4.— Può solo aggiungersi che la responsabilità risarcitoria del datore di lavoro per l’illegittimo licenziamento intimato in regime di tutela c.d. reale non si discosta dalla disciplina ordinaria perchè implica comunque, per il danno eccedente la suddetta misura minima, la sussistenza della colpa dello stesso, in mancanza della quale non c’é danno ulteriore risarcibile.
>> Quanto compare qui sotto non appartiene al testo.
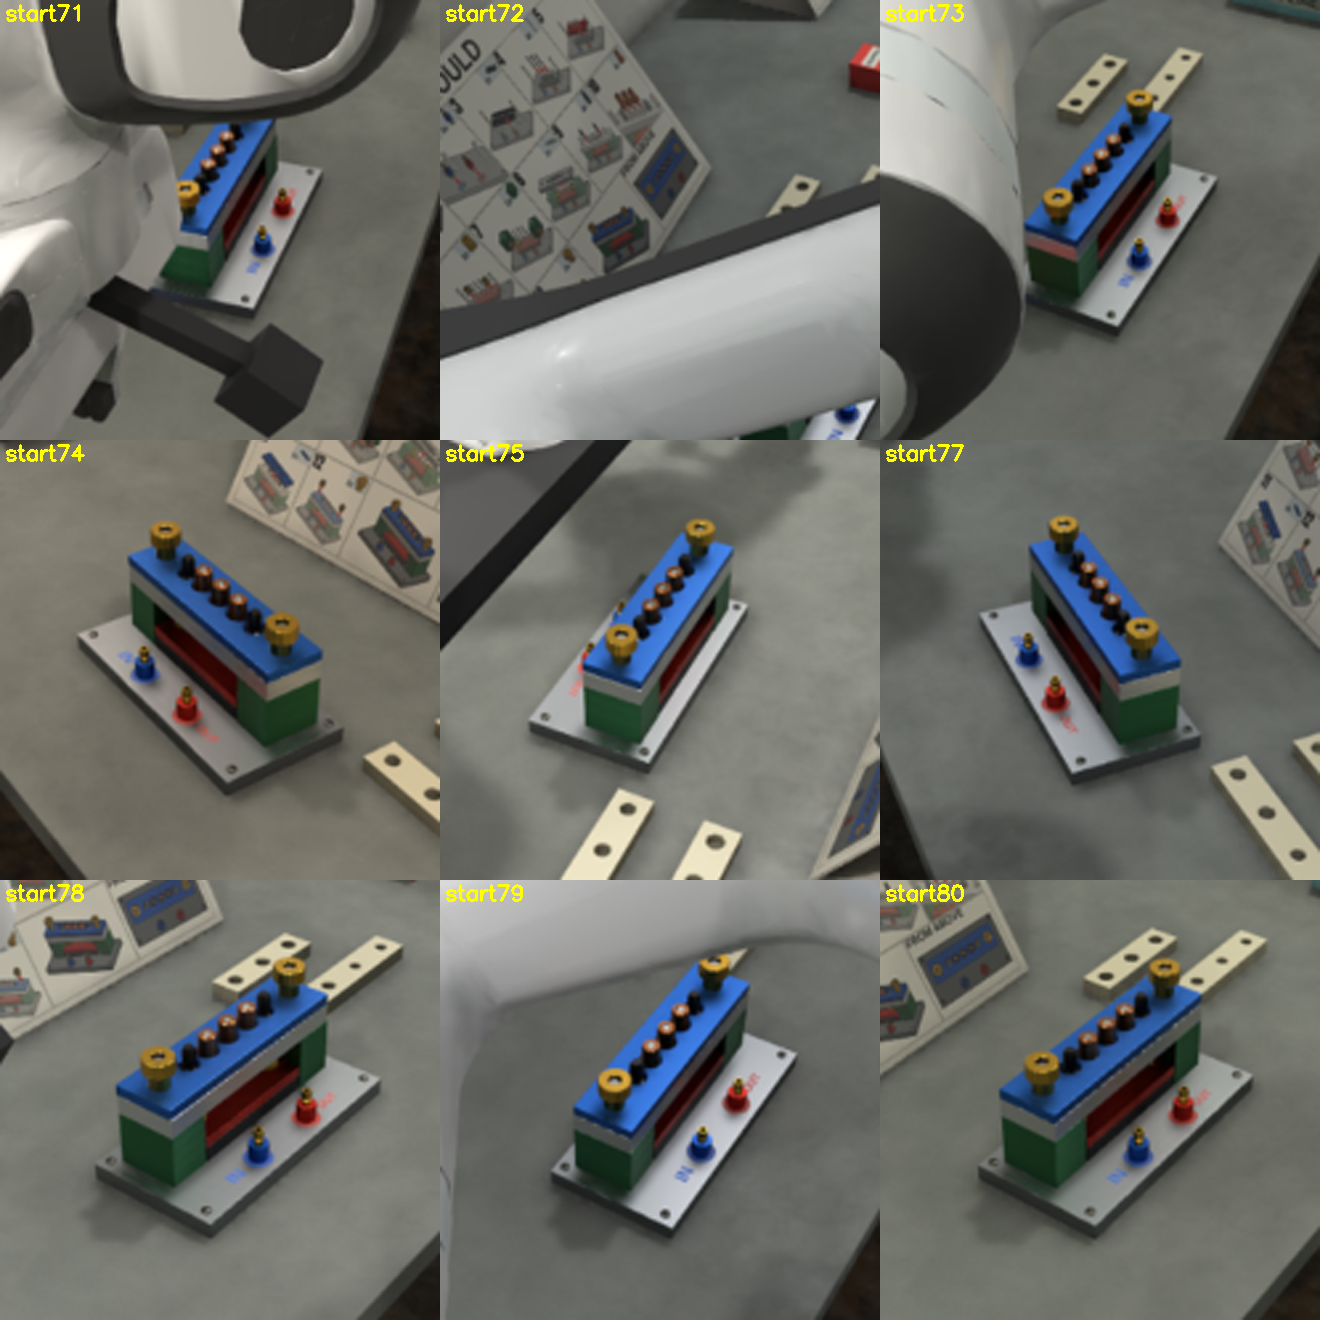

Per altro verso, quanto alla presunzione assoluta di danno minimo pari a cinque mensilità di retribuzione, il legislatore ha operato un non irragionevole bilanciamento complessivo per il fatto di aver simmetricamente riconosciuto al datore di lavoro l’esercizio della facoltà di recesso, idonea ad incidere unilateralmente ed immediatamente nella sfera degli interessi del lavoratore.
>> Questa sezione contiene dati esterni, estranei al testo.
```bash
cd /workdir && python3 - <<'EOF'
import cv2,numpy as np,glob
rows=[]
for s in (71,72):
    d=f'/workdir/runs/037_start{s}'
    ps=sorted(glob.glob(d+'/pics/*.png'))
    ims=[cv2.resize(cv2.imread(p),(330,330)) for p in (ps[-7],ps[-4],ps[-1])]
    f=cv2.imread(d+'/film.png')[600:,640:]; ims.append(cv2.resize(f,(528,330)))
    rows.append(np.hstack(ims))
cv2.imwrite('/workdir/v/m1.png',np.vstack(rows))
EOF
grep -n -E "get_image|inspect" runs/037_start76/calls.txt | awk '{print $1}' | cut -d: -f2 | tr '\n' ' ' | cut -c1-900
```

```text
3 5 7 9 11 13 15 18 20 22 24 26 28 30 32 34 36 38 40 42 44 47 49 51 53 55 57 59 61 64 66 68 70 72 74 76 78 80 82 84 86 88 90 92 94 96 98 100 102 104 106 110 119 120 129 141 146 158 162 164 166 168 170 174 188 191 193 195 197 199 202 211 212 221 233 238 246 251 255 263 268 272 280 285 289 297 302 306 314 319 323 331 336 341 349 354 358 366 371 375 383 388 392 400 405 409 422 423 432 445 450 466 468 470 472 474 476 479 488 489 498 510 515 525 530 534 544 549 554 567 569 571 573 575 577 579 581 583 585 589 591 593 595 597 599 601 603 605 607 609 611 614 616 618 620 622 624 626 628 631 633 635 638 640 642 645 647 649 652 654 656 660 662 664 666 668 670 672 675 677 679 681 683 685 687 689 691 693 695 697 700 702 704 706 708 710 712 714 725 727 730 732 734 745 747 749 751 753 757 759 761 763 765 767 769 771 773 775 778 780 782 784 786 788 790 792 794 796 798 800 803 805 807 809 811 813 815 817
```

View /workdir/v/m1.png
La previsione (di carattere eccezionale) di una presunzione iuris et de iure di danno in caso di esercizio oggettivamente illegittimo di tale facoltà non fa che riequilibrare siffatto potere privato, a fronte del quale il lavoratore versa in una situazione di soggezione.

5.— Per le esposte considerazioni, dunque, la denunziata norma – che con l’accertata illegittimità del licenziamento presume che il lavoratore abbia subìto un danno predeterminato in una misura base aumentabile quando si dia prova di un ulteriore pregiudizio – non viola il principio costituzionale di ragionevolezza; e, quanto al parametro di cui all’art. 24 della Costituzione (erroneamente indicato nell’art. 27), nessuna lesione sussiste, perchè "la garanzia costituzionale della difesa opera entro i limiti del diritto sostanziale" (sentenza n. 178 del 1975).

PER QUESTI MOTIVI

LA CORTE COSTITUZIONALE

dichiara non fondata la questione di legittimità costituzionale dell’art. 18 della legge 20 maggio 1970, n. 300 (Norme sulla tutela della libertà e dignità dei lavoratori, della libertà sindacale e dell’attività sindacale nei luoghi di lavoro e norme sul collocamento), sollevata, in riferimento agli artt. 3 e 27 (recte: 24) della Costituzione, dal Pretore di Modica, Sezione distaccata di Scicli, con l’ordinanza di cui in epigrafe.

Così deciso in Roma, nella sede della Corte costituzionale, Palazzo della Consulta, il 14 dicembre 1998.

Presidente: Renato GRANATA

Redattore: Fernando SANTOSUOSSO

Depositata in cancelleria il 23 dicembre 1998.